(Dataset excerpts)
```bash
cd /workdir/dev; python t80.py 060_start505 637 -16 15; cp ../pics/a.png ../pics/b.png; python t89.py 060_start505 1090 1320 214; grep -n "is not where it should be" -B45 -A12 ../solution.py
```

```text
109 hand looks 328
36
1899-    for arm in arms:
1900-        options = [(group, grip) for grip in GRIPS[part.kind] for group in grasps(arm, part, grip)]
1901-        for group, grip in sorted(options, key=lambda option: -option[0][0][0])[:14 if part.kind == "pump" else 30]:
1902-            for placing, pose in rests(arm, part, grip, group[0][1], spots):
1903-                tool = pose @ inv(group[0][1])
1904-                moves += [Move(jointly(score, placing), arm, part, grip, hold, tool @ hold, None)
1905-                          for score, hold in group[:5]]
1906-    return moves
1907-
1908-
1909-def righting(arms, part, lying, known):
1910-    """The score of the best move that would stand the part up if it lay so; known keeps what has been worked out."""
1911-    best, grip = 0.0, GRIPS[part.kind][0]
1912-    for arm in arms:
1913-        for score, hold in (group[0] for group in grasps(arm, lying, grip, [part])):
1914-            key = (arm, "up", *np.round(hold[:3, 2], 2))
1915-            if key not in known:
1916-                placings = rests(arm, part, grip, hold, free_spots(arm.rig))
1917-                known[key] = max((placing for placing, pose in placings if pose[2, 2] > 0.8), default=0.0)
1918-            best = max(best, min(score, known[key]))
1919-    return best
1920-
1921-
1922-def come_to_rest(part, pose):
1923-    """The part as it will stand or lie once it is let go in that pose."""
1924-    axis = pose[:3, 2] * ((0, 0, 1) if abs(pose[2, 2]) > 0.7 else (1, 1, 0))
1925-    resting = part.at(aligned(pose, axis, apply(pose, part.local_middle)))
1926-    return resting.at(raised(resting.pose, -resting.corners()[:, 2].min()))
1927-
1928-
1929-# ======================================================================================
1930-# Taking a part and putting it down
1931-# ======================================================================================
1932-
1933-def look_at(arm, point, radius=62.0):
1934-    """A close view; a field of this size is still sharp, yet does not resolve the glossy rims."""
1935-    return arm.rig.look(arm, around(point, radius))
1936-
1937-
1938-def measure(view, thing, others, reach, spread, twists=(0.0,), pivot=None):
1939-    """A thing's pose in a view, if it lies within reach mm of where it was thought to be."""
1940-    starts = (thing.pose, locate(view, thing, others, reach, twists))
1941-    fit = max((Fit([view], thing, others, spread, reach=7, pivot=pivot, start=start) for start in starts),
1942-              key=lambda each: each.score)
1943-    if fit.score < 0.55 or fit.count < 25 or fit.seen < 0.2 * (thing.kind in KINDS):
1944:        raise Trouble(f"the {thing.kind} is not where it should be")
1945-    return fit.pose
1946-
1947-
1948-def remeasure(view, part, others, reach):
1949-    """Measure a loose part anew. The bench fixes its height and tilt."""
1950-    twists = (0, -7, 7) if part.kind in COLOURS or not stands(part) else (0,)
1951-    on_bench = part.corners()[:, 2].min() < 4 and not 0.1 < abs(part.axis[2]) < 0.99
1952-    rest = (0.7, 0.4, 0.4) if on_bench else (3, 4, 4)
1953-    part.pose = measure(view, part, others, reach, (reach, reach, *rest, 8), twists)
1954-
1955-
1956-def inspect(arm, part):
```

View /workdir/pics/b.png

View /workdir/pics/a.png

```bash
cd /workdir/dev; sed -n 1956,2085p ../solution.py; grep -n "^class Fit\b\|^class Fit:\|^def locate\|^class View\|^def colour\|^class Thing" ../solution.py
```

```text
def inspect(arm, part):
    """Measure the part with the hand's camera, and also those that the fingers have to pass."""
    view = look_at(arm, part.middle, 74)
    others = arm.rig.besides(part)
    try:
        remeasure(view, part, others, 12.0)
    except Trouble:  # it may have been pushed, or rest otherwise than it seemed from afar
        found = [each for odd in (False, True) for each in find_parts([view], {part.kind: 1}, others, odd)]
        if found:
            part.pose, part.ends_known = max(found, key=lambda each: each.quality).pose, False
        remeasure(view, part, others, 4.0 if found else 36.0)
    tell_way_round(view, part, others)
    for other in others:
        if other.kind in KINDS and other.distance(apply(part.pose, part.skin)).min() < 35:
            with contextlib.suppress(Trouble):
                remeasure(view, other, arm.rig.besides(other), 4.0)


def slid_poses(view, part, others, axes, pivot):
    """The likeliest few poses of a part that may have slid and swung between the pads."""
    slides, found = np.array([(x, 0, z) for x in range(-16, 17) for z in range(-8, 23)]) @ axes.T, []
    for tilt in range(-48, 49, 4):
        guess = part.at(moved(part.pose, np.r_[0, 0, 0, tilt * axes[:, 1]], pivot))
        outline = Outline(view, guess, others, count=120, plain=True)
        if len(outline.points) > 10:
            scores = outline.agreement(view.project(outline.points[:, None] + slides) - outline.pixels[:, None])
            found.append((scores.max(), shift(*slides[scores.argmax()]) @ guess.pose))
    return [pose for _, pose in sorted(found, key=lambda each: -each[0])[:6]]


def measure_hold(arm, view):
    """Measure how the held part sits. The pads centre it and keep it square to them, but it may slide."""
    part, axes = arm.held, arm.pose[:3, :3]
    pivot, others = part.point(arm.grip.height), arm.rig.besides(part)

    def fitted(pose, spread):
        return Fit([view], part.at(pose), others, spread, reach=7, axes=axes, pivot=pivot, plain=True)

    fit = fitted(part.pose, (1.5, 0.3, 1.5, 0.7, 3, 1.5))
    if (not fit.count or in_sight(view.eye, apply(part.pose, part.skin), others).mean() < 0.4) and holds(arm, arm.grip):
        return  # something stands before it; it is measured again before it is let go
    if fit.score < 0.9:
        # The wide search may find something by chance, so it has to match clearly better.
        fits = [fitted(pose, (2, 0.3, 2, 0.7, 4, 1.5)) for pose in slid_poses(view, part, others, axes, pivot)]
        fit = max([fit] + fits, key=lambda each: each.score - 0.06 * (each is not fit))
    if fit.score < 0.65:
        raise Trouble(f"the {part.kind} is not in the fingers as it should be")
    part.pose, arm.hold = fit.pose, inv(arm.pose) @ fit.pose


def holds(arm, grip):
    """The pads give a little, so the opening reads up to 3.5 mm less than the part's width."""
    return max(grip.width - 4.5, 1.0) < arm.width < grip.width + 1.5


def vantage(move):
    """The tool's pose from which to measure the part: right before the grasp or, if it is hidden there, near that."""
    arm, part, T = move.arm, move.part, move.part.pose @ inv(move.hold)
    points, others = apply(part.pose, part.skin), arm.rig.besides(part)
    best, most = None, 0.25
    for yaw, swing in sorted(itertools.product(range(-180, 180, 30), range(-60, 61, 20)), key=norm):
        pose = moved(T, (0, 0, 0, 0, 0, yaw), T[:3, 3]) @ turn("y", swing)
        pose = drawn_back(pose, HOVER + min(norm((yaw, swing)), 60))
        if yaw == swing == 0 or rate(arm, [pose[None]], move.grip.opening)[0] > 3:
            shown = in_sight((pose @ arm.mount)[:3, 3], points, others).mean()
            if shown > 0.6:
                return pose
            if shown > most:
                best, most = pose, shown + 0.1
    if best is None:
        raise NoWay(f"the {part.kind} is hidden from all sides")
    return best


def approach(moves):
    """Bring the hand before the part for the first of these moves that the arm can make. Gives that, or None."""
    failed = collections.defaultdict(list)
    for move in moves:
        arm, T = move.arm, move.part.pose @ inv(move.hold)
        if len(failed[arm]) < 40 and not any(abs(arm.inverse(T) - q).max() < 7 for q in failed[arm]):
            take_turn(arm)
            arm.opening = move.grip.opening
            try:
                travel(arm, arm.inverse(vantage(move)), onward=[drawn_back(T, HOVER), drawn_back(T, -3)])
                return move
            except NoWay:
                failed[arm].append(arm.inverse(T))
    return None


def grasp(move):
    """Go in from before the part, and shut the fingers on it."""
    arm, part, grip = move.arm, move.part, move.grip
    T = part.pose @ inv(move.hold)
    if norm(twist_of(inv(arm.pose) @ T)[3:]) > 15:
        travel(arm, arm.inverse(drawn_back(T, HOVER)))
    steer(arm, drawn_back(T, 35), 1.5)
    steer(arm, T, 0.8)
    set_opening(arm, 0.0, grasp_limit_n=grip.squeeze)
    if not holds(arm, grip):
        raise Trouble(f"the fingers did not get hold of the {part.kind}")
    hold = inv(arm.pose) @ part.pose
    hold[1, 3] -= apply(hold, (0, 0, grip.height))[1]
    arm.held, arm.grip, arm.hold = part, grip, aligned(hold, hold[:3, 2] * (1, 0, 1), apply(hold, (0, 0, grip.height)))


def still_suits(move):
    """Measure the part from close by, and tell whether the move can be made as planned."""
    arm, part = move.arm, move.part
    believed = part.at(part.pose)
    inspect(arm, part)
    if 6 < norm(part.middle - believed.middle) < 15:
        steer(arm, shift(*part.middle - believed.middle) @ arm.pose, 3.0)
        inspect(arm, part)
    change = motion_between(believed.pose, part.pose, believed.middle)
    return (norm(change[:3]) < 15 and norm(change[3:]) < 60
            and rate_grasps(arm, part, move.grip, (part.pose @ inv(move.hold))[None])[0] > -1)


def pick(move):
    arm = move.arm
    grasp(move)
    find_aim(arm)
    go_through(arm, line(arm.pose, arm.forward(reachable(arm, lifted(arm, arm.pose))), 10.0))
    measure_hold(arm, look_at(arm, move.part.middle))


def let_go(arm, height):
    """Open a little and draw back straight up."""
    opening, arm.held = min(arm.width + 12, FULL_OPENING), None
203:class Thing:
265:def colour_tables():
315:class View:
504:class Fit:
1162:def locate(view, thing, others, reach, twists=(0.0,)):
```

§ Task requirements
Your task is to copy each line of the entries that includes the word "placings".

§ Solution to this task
1916-                placings = rests(arm, part, grip, hold, free_spots(arm.rig))
1917-                known[key] = max((placing for placing, pose in placings if pose[2, 2] > 0.8), default=0.0)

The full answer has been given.